Whether the United States refuses a group of Chinese technology companies to enter the U.S. market, or the U.S. prohibits the provision of advanced U.S. technology products to a group of top Chinese companies in the form of an entity list, or whether the U.S. plans to block TikTok, the purpose is to slow down the competitiveness of Chinese companies…

For us to deal with the US trade war and technology war, enhancing the global competitiveness of Chinese companies is the highest priority. In addition to increasing R&D investment in key technology fields, we must also realize that de-Americanisation does not mean closing up it means to improve the competitiveness of domestic enterprises. keeping the strongest competitors in China can we make fastest progress.

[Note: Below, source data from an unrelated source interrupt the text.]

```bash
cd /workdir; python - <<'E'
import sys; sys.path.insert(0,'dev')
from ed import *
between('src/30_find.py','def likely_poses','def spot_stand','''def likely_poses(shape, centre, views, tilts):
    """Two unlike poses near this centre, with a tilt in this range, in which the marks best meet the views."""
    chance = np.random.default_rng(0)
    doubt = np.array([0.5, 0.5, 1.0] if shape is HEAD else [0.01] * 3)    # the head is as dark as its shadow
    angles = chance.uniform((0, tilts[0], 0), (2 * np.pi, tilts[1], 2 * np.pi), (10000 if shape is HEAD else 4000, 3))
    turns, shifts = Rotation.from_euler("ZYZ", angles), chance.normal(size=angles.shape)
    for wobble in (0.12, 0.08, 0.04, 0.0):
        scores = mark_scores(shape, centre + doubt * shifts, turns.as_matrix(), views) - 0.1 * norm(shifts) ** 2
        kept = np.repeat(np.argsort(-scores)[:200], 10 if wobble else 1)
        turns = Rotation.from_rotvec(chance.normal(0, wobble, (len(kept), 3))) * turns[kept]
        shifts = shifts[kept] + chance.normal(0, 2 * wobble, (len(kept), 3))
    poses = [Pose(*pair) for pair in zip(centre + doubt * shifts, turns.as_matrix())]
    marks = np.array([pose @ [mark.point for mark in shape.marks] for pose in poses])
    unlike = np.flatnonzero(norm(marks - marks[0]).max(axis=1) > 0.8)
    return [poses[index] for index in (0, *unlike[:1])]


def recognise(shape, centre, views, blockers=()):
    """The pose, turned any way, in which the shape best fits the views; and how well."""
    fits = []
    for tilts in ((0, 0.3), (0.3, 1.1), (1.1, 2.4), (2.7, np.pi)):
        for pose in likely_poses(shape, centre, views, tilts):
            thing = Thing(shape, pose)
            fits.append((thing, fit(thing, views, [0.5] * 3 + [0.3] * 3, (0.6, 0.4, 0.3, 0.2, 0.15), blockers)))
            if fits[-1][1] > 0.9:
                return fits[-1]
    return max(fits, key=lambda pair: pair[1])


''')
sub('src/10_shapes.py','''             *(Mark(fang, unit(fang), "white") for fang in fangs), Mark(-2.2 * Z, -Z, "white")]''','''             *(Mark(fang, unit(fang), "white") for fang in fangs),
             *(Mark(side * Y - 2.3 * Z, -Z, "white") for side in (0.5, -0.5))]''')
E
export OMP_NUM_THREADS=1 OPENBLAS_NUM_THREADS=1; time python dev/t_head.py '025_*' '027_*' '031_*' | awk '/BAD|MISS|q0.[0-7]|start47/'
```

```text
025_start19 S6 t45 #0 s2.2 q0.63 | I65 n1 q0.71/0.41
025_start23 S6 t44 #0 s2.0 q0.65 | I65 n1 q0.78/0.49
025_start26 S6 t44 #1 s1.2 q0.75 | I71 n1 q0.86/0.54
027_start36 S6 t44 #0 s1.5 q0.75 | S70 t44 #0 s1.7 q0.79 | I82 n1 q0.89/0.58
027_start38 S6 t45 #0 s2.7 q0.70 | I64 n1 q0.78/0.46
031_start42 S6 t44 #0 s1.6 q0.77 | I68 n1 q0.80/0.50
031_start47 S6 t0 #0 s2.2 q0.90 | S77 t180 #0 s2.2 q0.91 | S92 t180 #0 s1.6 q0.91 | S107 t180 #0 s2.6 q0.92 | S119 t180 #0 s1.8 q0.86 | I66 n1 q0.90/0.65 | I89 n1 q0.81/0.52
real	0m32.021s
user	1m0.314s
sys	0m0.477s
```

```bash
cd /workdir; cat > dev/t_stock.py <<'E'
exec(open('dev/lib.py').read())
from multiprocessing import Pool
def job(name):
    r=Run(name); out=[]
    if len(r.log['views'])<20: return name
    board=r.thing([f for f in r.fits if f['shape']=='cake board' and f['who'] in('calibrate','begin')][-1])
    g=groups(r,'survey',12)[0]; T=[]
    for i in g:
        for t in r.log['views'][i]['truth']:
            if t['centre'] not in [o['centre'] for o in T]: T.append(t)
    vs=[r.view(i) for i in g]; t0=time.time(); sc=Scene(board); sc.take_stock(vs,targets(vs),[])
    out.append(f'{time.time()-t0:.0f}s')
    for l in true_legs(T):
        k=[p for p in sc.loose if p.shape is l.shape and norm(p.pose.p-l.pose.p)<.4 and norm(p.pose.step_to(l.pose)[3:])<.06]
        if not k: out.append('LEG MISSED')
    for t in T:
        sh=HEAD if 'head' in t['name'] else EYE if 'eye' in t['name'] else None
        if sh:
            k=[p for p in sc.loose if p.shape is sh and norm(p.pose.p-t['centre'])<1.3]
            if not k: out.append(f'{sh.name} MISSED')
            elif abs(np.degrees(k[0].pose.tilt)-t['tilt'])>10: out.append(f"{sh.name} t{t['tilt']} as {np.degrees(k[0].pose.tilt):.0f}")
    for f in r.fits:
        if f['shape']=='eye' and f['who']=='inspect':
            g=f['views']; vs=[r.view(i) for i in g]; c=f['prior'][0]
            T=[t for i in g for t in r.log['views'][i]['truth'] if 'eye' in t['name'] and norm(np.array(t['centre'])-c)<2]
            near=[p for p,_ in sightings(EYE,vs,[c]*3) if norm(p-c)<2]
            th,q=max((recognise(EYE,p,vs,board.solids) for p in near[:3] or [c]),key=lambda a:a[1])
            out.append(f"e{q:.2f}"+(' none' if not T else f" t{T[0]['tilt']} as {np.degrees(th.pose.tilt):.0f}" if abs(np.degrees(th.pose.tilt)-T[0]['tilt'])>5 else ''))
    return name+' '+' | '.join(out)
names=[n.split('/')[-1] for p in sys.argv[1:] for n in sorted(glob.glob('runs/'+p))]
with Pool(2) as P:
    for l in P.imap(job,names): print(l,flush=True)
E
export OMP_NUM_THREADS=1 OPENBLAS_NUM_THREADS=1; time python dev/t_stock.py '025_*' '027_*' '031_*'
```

🇺🇸🇨🇳Impact of US tariffs on Chinese exports

The Sino-US trade war started in March 2018. According to China Customs statistics: China’s total export value of goods in 2017 was 15.33 trillion yuan; in 2018, exports were 16.42 trillion yuan, an increase of 7.1%; exports in 2019 were 17.23 trillion yuan, an increase of 5 %. That is to say, calculated in RMB, China's total export value in 2019 is still 1.9 trillion yuan more than that in 2017, an increase of 12.4%. If the devaluation of the renminbi is considered, in terms of U.S. dollars, my country’s total exports in 2017 were 2.279 trillion US dollars, and in 2019, the total exports were 2.498 trillion US dollars. From January to July 2020, even in the face of domestic and foreign pandemic, China Customs data shows that China's exports in US dollars from January to July fell by 4.8% year-on-year, and in July it even increased by 7.2%. The United States has already imposed tariffs on almost 100% of China's imported goods (tariff exemptions applications aside). To pull off such a performance in the face of a pandemic surpasses everyone's expectations.